Thomas Stanley came briskly to the spot where the Rector stood, and held out his hand.
His once florid face was sallow and seamed, his clothes, even more than formerly, used and stained, though carefully cleaned and mended. He had a wallet at his side and carried a staff.
“I am sorry,” said Mr. Mompesson frankly, “about your misfortune. I hope you do not think that I had any hand in your imprisonment.”
“I know you did not,” replied the dissenter. “It was young Jack Corbyn who set the constables upon me.”
“Jack Corbyn!” Mr. Mompesson turned aside. He wished it had not been so. Yet he had no right to blame the young man, even if he had acted over-zealously.
“I do not regret the trial I had in Derby Gaol, and I was able to be of some service to my fellow-prisoners. Therefore, grieve not for my misfortune, I never thought much of the body’s bliss and I have always lived roughly. But I had one pain, and that was that you might think I had forsaken you when the plague broke out, for even in Derby we heard of that. There was unwonted cleanliness and fumigation in the gaol, for they said the plague had come to the country and even the mountains.”
“It is over,” said Mompesson. “I believe that if you had been able, you would have come. I thought you had not heard. We lived much enclosed.” And he added with a sigh of relief, profound and deep, “It is over, God be praised.”

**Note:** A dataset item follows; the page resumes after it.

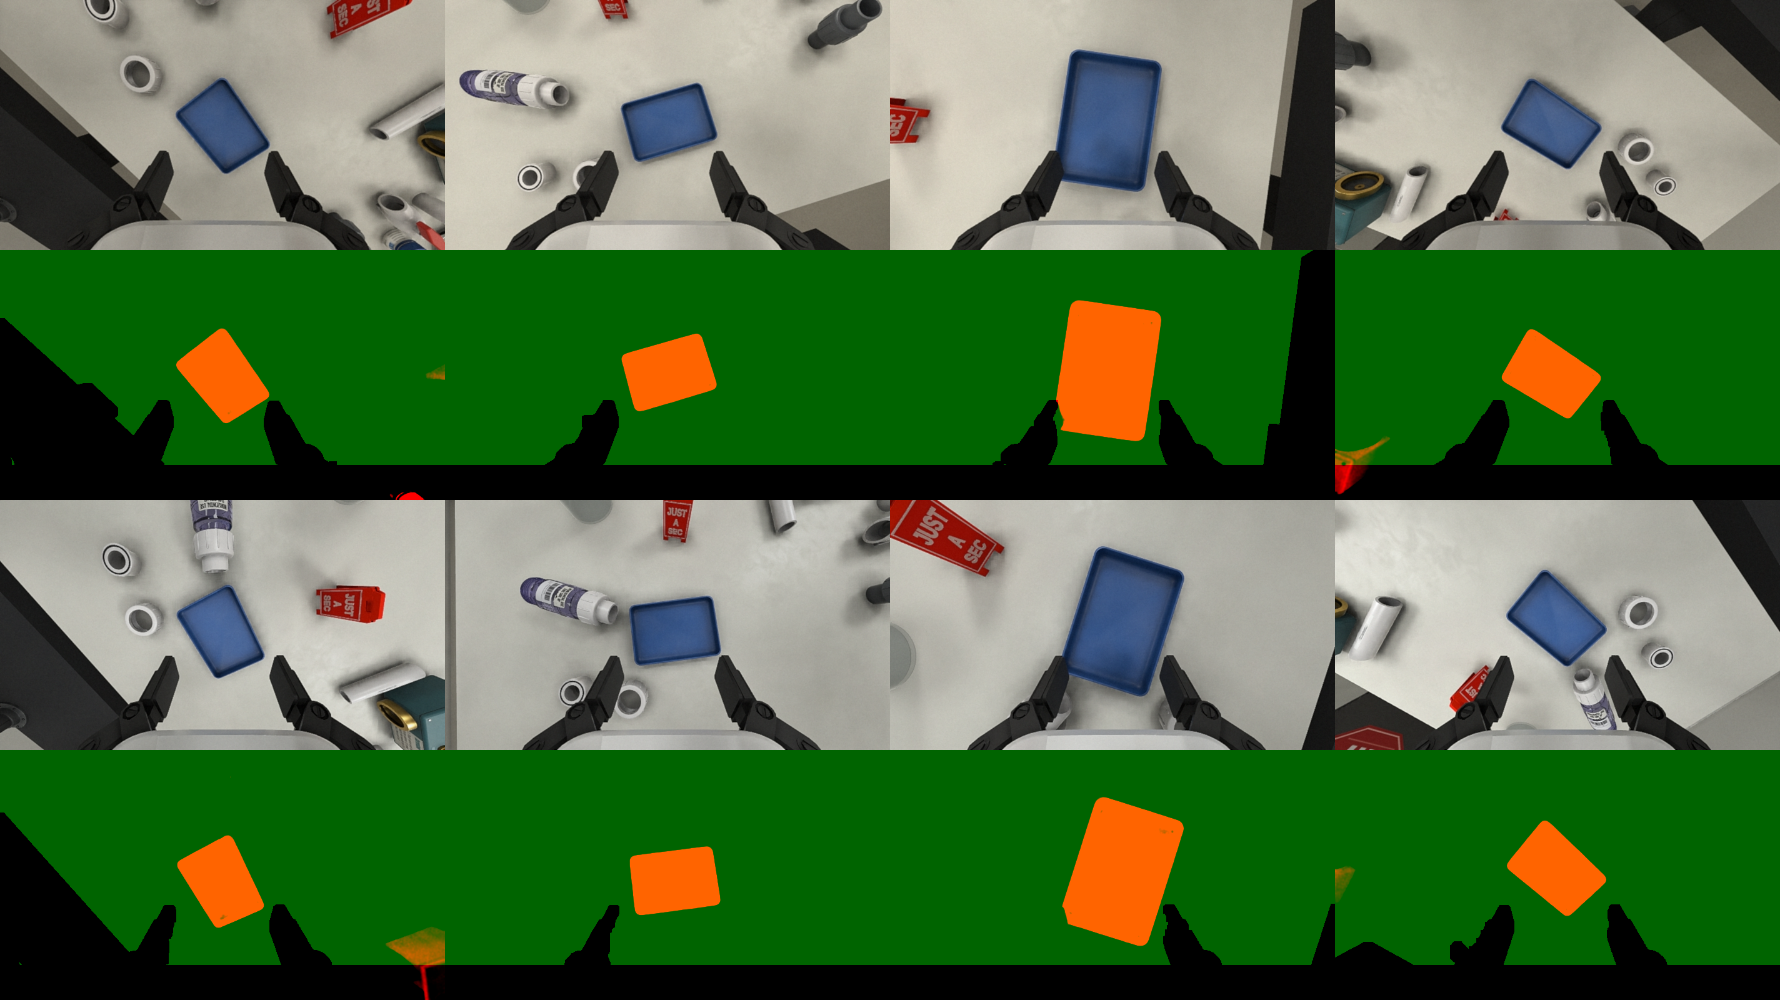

“Why should we praise Him for that?” asked the Puritan sombrely. “Who knows His will? Why should we praise Him that more are left in tribulation? Are not those who died happier?”
“But these are rude, savage people,” replied Mr. Mompesson, “by no means fit for Heaven. They have not repented, they do not even understand the meaning of the word. I had much ado, with those who died, to bring them to a sense of their danger. Besides, humanly speaking, I had my loved ones to think of — two young women, two children. It is human love that dim’s one’s spiritual sight.”
“I think Heaven seems to you as far away, William Mompesson, as it does to your rude flock.”
“I see,” smiled the Rector, “that you still think my heart hard, bound up and asleep. You still consider me a worldly man. Perhaps I was, I admit as much. But I have had my lesson this winter. I do not think so much of gauze, stars, pearls, rainbows as once I did.”